With a moon bright enough to read a newspaper, a swiftly ebbing tide, noisy spearing packed tense against the rocks, and hungry stripers tight to the bottom, waiting for dinner to be swept their way, is a combination guaranteed to provide exciting action, now that Labor Day has passed.

DELAWARE BAY AND SOUTHERN INLETS
When thousands of stripers -- some of which spent the summer fully 100 miles from the sea -- begin to leave the Delaware River along with large schools of forage heading seaward, suddenly lots of stripers join the already numerous bluefish in the Delaware Bay. An ebbing tide is nature’s chum line emptying from the upper reaches of the river.

What’s unique about Delaware Bay is that many stripers will spend the winter in its waters. So from Labor Day until it just gets too cold to fish, bay stripers are present and feeding.

Drifting live eels, spot or chunk bait through the rips and eddies that form above the varied bottom configuration of the bay is a fun way to score with stripers and blues.

Just a glance at a navigation chart will show the many varied shoals that flank either side of Bay Shore and Cape May Channels.
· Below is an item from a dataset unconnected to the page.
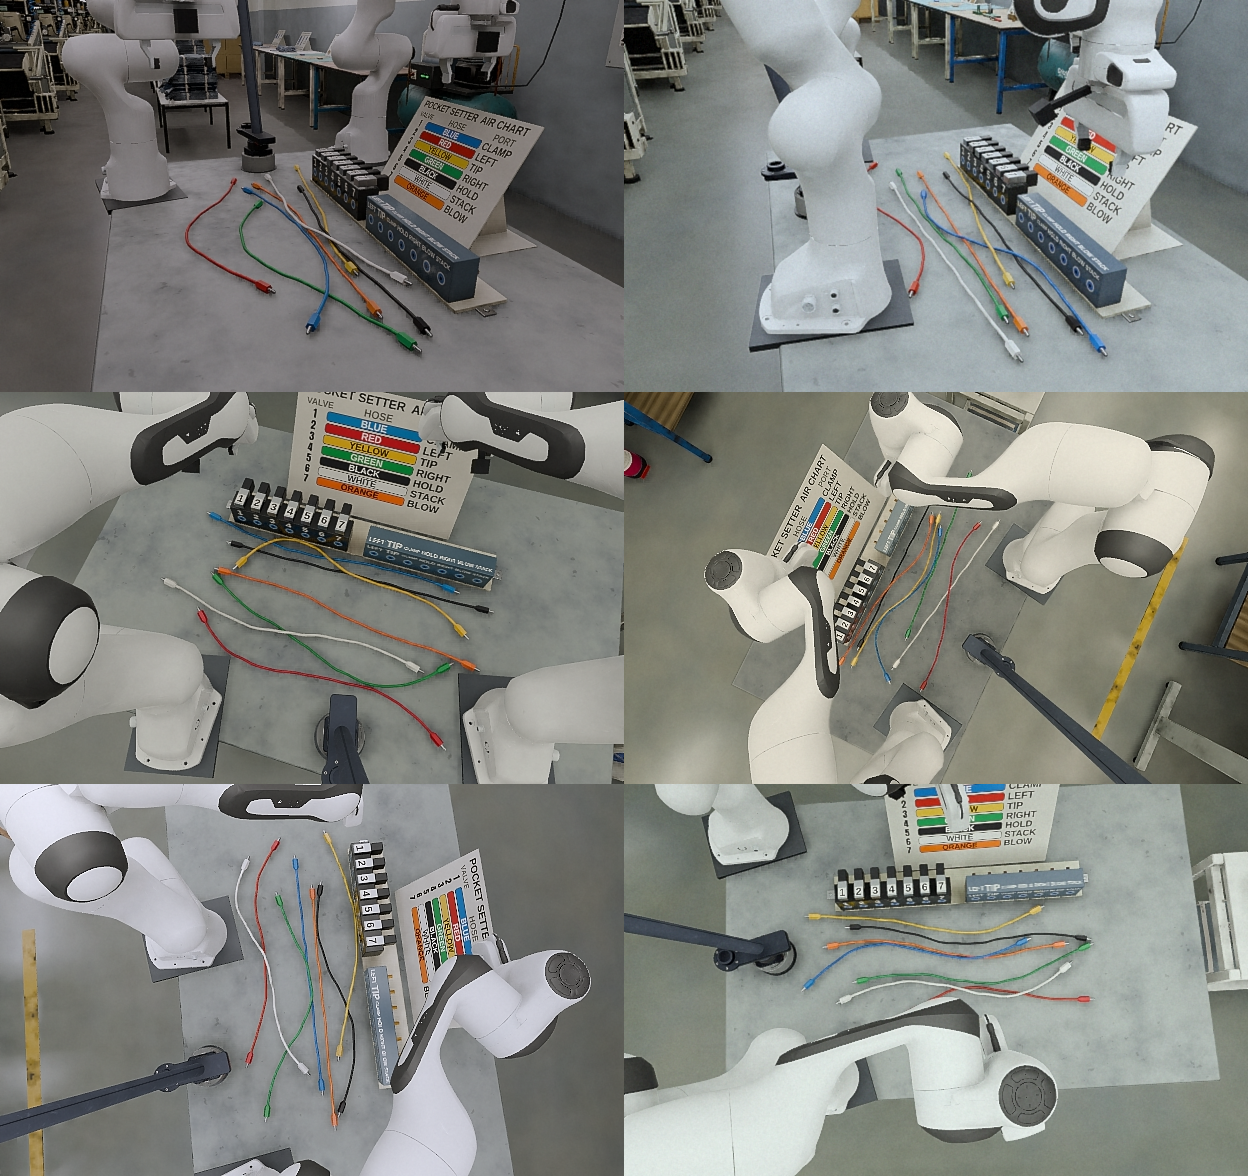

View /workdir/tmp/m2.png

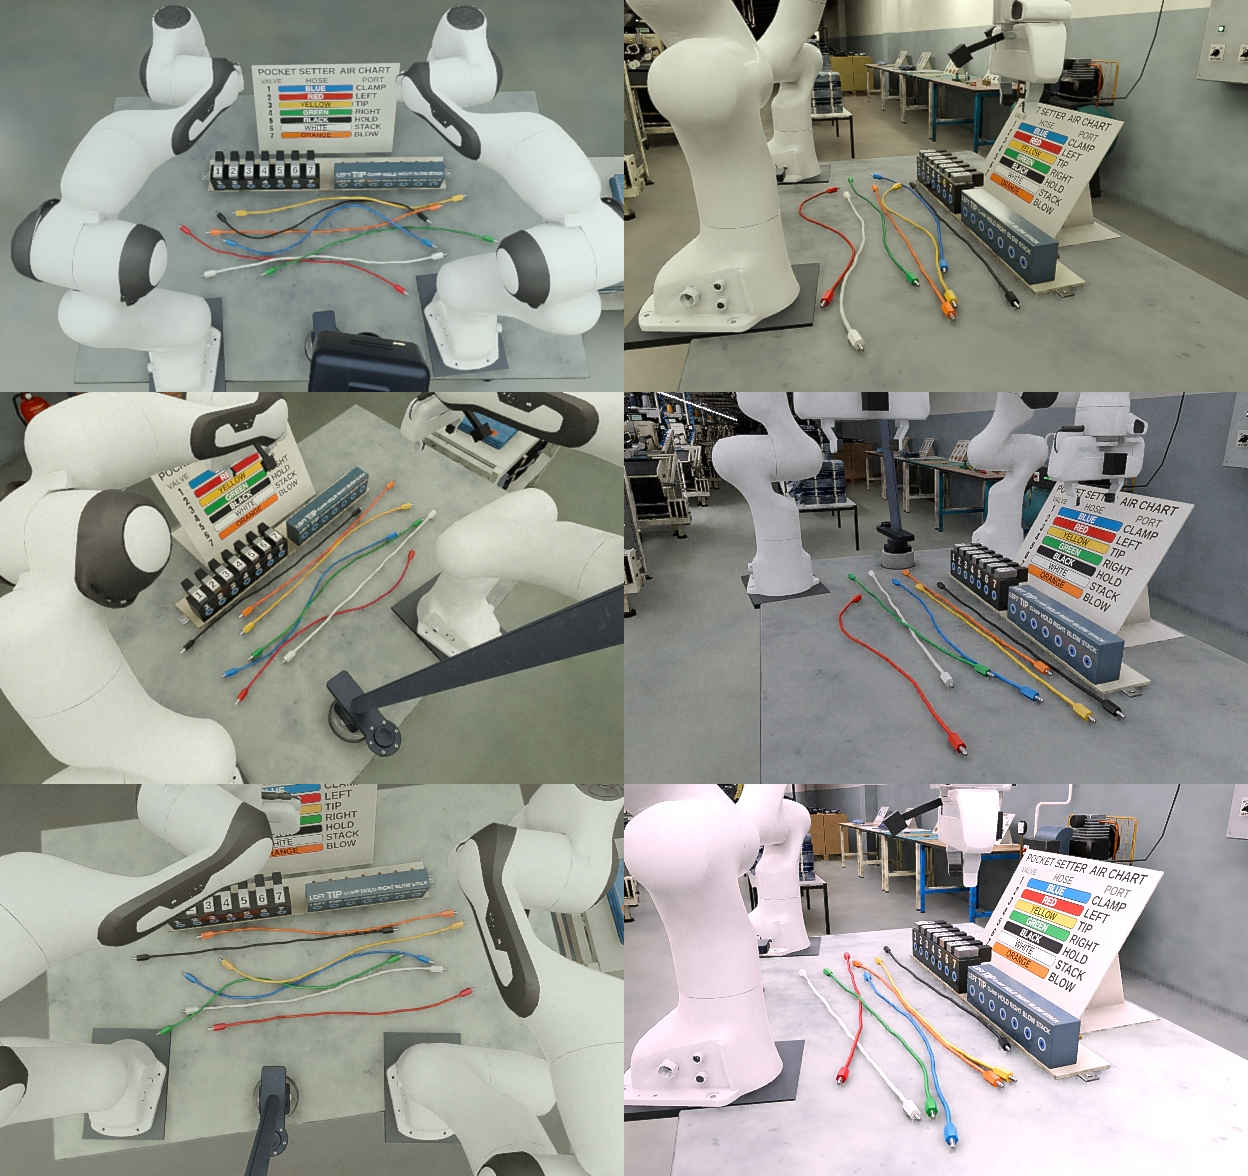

There’s North Shoal, Middle Shoal and Round Shoal, where the depths are only a minimal 5 to 15 feet deep -- prime locations where baitfish and game fish congregate.

I’ve enjoyed fishing the rips with a casting rod, using a leadhead bucktail jig and pork rind, or a soft-plastic 5- to 8-inch-long swim shad. Just permit your lure to settle to the bottom, and then use a whip retrieve. That often results in exciting strikes from stripers waiting for a meal to be swept their way.

Ah, fall is in the air -- and stripers and bluefish are in the sea, just waiting for you to fool them with a well-placed lure or bait. This may just be the best time of year to be a saltwater fisherman!